2012年7月5日星期四

Some lessons have already being learned. Costa is introducing new rules about safety briefings


As they closed in, the giant scale of the cruise ship became clear. It was like taking a look at an apartment block lying in the sea: a ship, yes, but everything about its orientation was wrong. They lay on her side, the hull obscenely exposed to our widening eyes. The ferry passed within a couple hundred feet as they entered the main port of Giglio Island and the sizable chunk of rock, the size of a automobile, could clearly be seen embedded in her hull.
Over the next weeks, I spent a giant part of every day staring at the wreck -- and yet still it surprised me. Each morning my crew and I would descend the vertiginous road from our hotel, round a sharp bend and there was this colossal ship on her side.
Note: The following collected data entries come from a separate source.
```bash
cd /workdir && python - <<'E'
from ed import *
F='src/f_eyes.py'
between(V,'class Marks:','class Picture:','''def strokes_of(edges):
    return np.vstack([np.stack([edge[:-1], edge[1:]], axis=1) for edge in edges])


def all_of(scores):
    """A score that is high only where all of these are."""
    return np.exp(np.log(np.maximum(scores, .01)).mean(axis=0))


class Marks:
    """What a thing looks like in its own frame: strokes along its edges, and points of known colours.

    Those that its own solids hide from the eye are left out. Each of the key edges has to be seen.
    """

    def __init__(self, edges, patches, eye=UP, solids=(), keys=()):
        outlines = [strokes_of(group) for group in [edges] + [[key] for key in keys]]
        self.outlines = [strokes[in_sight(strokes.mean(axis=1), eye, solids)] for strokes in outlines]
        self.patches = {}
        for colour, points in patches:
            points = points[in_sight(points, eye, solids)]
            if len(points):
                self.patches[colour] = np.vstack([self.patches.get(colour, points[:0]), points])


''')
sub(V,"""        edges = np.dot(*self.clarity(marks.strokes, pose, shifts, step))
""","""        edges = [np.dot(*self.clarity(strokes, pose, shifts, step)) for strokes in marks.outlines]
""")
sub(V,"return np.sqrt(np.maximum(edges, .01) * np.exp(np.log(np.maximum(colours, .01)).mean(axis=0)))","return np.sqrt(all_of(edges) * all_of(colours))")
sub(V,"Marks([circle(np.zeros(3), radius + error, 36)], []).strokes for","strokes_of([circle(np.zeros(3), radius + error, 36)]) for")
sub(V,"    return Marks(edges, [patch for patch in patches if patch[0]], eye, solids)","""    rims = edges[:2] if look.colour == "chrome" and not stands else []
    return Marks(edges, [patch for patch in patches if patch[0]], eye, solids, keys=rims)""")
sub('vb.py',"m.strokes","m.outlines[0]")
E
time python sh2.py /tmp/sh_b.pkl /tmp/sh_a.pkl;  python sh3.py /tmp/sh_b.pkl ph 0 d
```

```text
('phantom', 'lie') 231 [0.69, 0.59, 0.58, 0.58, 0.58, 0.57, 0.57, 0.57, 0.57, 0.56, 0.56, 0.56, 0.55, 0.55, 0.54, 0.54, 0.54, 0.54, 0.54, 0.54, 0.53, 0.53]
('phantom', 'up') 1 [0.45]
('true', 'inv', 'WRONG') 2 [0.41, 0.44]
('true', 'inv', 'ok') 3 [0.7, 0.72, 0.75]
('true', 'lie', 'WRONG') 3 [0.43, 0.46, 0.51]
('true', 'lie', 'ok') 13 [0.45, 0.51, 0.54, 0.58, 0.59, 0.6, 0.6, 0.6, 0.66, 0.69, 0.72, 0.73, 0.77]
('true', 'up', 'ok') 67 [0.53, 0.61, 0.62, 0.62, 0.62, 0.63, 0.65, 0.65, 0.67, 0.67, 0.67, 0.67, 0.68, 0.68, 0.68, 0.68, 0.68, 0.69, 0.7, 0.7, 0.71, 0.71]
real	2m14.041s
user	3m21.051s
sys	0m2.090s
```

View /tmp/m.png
From the top of the island, the Costa Concordia looked exactly like a bath-time toy, carelessly capsized by a kid's hand. But this surreal tableau was etched in epic proportions.
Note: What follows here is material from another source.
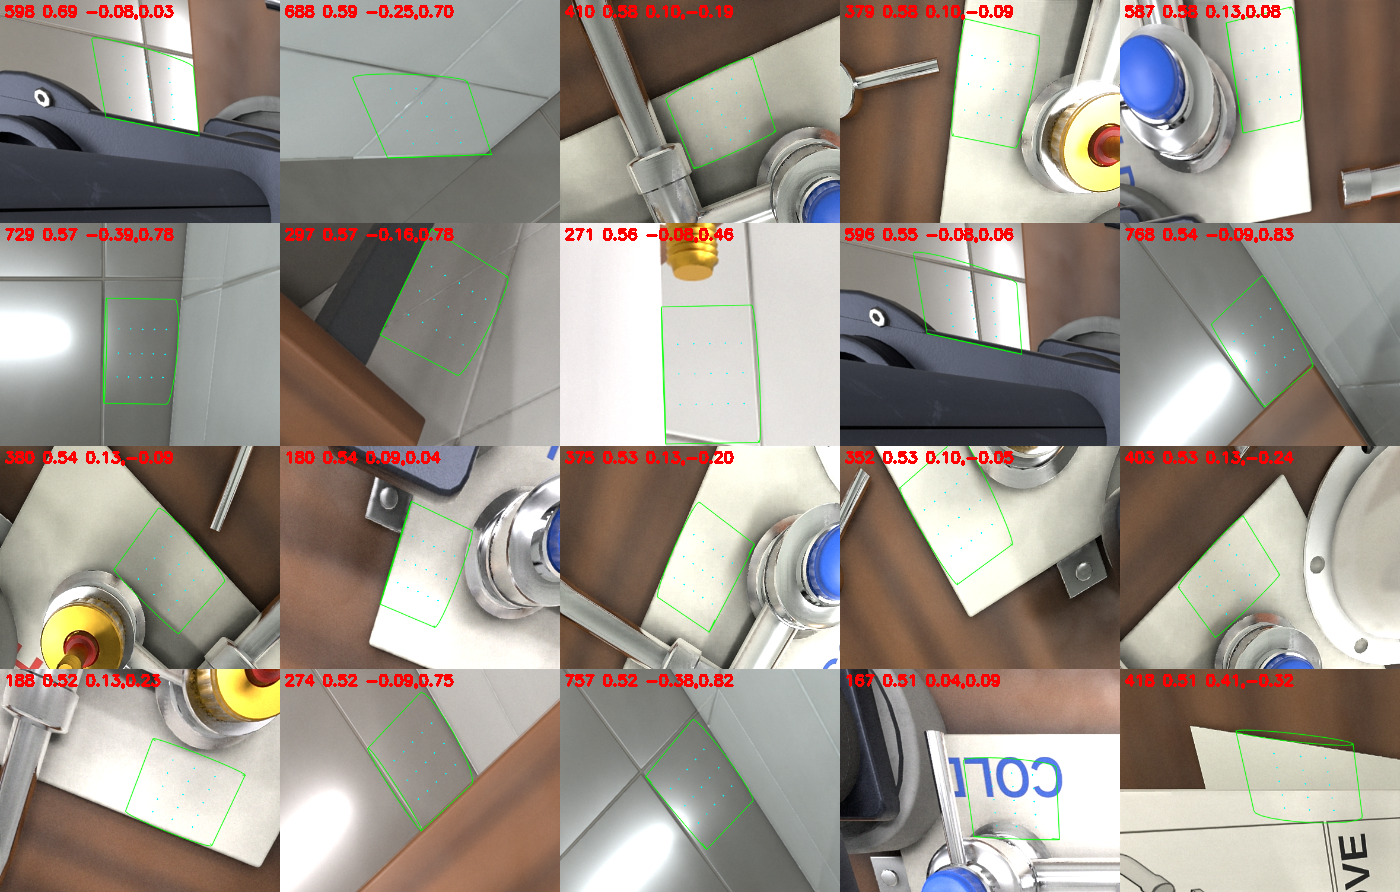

Now that the frantic first reports of what happened are behind us, CNN has built up a way more comprehensive view of what went wrong, thanks to documents, congressional testimony and interviews with dozens of specialists, crew members, witnesses and passengers.


What they found will be unsettling for somebody who has taken or is thinking of taking a cruise: allegations of inadequate safety briefings & chaos in the minutes after the collision; a captain who failed to sound a general alarm for  an hour, meaning vital, lifesaving assemblies at lifeboat stations did not take place; & a crew that felt unable to act without clear orders from their captain.
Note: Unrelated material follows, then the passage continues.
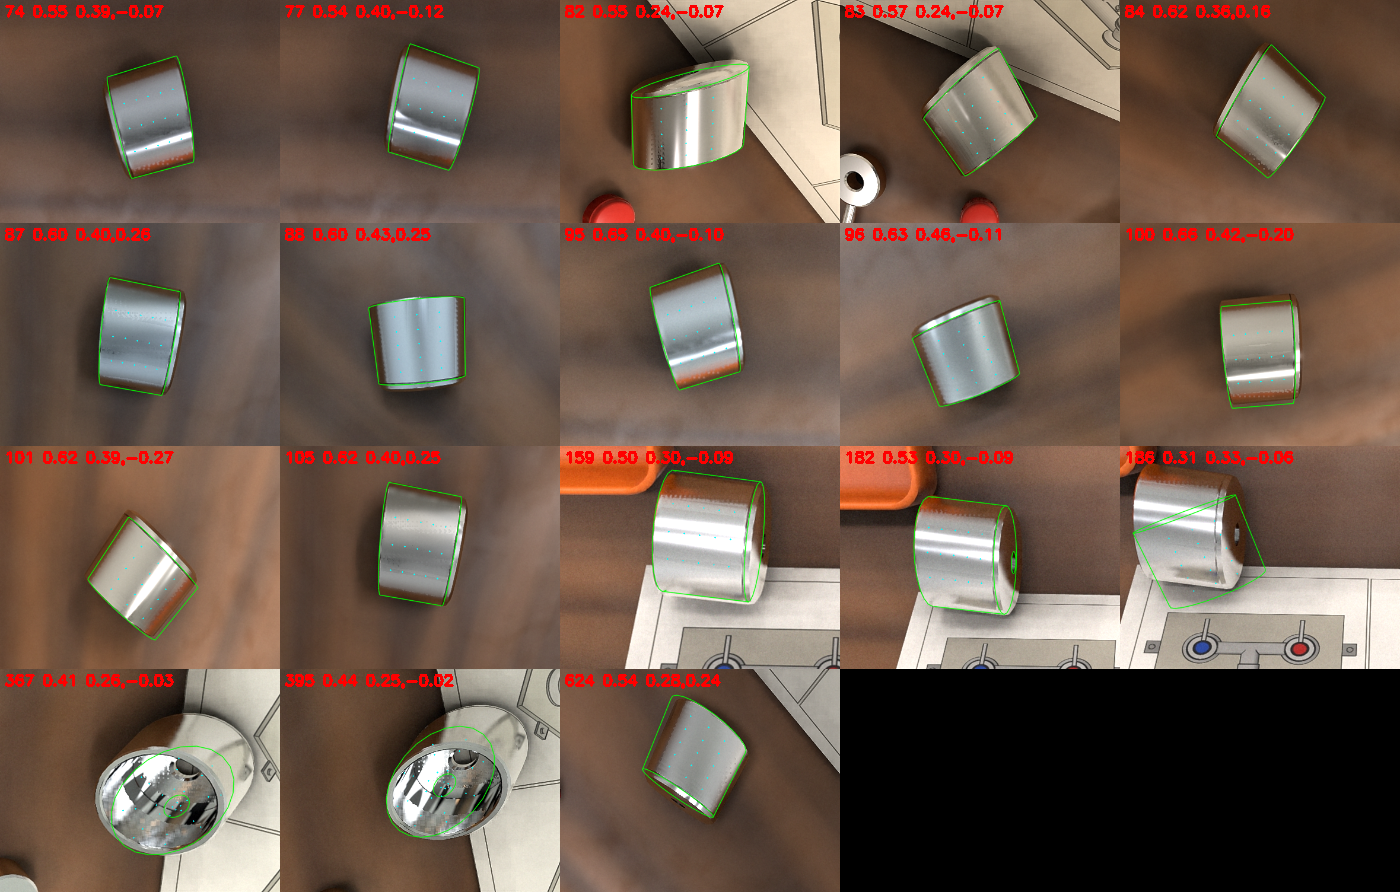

In some cases, lifeboats were unable to be launched because by the time the general alarm finally sounded at ten:48 p.m., the ship was leaning over far to permit the lifeboats to launch.


Computers that monitor the ship's stability were also compromised. CNN's documentary team obtained outstanding footage from the ship's bridge that exposed Captain Francesco Schettino grappling with a situation that was already out of control. His ship had a hole below the waterline the width of a footy field.
They also found compelling facts that Schettino's decision to "salute" the island of Giglio by sailing riskily close caused the accident, but also that this wasn't the first time the Costa Concordia had sailed within a few hundred yards of the rocks.
Schettino is still awaiting trial on multiple charges of manslaughter, causing a shipwreck and abandoning ship. Schettino escaped the ship on a lifeboat while the ship was capsizing. A transcript of his tense exchange with Port Authority officials can be read here, including their order to him to "Get on board, damn it!"
Perhaps the most chilling account of the night in CNN's documentary comes from a relatives on board - Californians Dean and Georgia Ananias and their daughters Valerie and Cindy.